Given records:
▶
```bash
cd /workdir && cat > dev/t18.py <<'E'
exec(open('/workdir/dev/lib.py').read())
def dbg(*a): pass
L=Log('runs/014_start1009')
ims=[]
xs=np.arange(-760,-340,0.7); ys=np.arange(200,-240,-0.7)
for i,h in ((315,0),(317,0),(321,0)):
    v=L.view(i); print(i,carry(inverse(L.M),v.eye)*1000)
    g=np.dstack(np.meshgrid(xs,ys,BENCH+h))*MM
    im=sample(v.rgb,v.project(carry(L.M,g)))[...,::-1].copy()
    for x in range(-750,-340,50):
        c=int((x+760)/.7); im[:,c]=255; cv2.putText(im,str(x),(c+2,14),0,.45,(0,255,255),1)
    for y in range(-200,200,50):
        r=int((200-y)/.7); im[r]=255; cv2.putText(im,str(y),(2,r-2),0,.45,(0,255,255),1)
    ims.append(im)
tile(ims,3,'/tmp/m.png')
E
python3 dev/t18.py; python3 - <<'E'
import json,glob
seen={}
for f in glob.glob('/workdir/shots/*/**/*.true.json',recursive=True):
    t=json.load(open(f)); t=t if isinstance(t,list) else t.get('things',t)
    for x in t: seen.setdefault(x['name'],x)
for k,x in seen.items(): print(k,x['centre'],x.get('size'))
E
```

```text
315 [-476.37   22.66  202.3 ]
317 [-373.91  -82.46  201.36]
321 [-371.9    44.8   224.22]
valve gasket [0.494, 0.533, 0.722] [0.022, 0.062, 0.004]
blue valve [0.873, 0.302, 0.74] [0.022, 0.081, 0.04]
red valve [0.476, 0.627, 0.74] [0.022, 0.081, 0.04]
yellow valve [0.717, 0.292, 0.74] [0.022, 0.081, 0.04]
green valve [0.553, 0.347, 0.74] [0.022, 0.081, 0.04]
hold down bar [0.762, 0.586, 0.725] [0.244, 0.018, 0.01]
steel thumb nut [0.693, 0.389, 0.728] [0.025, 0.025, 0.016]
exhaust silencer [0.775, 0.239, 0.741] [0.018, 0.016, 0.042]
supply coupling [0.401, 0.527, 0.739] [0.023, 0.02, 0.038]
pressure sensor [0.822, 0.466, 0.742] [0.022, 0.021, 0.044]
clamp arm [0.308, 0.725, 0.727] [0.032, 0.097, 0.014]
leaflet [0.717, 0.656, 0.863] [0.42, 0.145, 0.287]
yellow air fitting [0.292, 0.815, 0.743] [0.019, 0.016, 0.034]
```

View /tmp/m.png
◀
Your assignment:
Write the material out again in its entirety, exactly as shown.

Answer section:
```bash
cd /workdir && cat > dev/t18.py <<'E'
exec(open('/workdir/dev/lib.py').read())
def dbg(*a): pass
L=Log('runs/014_start1009')
ims=[]
xs=np.arange(-760,-340,0.7); ys=np.arange(200,-240,-0.7)
for i,h in ((315,0),(317,0),(321,0)):
    v=L.view(i); print(i,carry(inverse(L.M),v.eye)*1000)
    g=np.dstack(np.meshgrid(xs,ys,BENCH+h))*MM
    im=sample(v.rgb,v.project(carry(L.M,g)))[...,::-1].copy()
    for x in range(-750,-340,50):
        c=int((x+760)/.7); im[:,c]=255; cv2.putText(im,str(x),(c+2,14),0,.45,(0,255,255),1)
    for y in range(-200,200,50):
        r=int((200-y)/.7); im[r]=255; cv2.putText(im,str(y),(2,r-2),0,.45,(0,255,255),1)
    ims.append(im)
tile(ims,3,'/tmp/m.png')
E
python3 dev/t18.py; python3 - <<'E'
import json,glob
seen={}
for f in glob.glob('/workdir/shots/*/**/*.true.json',recursive=True):
    t=json.load(open(f)); t=t if isinstance(t,list) else t.get('things',t)
    for x in t: seen.setdefault(x['name'],x)
for k,x in seen.items(): print(k,x['centre'],x.get('size'))
E
```

```text
315 [-476.37   22.66  202.3 ]
317 [-373.91  -82.46  201.36]
321 [-371.9    44.8   224.22]
valve gasket [0.494, 0.533, 0.722] [0.022, 0.062, 0.004]
blue valve [0.873, 0.302, 0.74] [0.022, 0.081, 0.04]
red valve [0.476, 0.627, 0.74] [0.022, 0.081, 0.04]
yellow valve [0.717, 0.292, 0.74] [0.022, 0.081, 0.04]
green valve [0.553, 0.347, 0.74] [0.022, 0.081, 0.04]
hold down bar [0.762, 0.586, 0.725] [0.244, 0.018, 0.01]
steel thumb nut [0.693, 0.389, 0.728] [0.025, 0.025, 0.016]
exhaust silencer [0.775, 0.239, 0.741] [0.018, 0.016, 0.042]
supply coupling [0.401, 0.527, 0.739] [0.023, 0.02, 0.038]
pressure sensor [0.822, 0.466, 0.742] [0.022, 0.021, 0.044]
clamp arm [0.308, 0.725, 0.727] [0.032, 0.097, 0.014]
leaflet [0.717, 0.656, 0.863] [0.42, 0.145, 0.287]
yellow air fitting [0.292, 0.815, 0.743] [0.019, 0.016, 0.034]
```

View /tmp/m.png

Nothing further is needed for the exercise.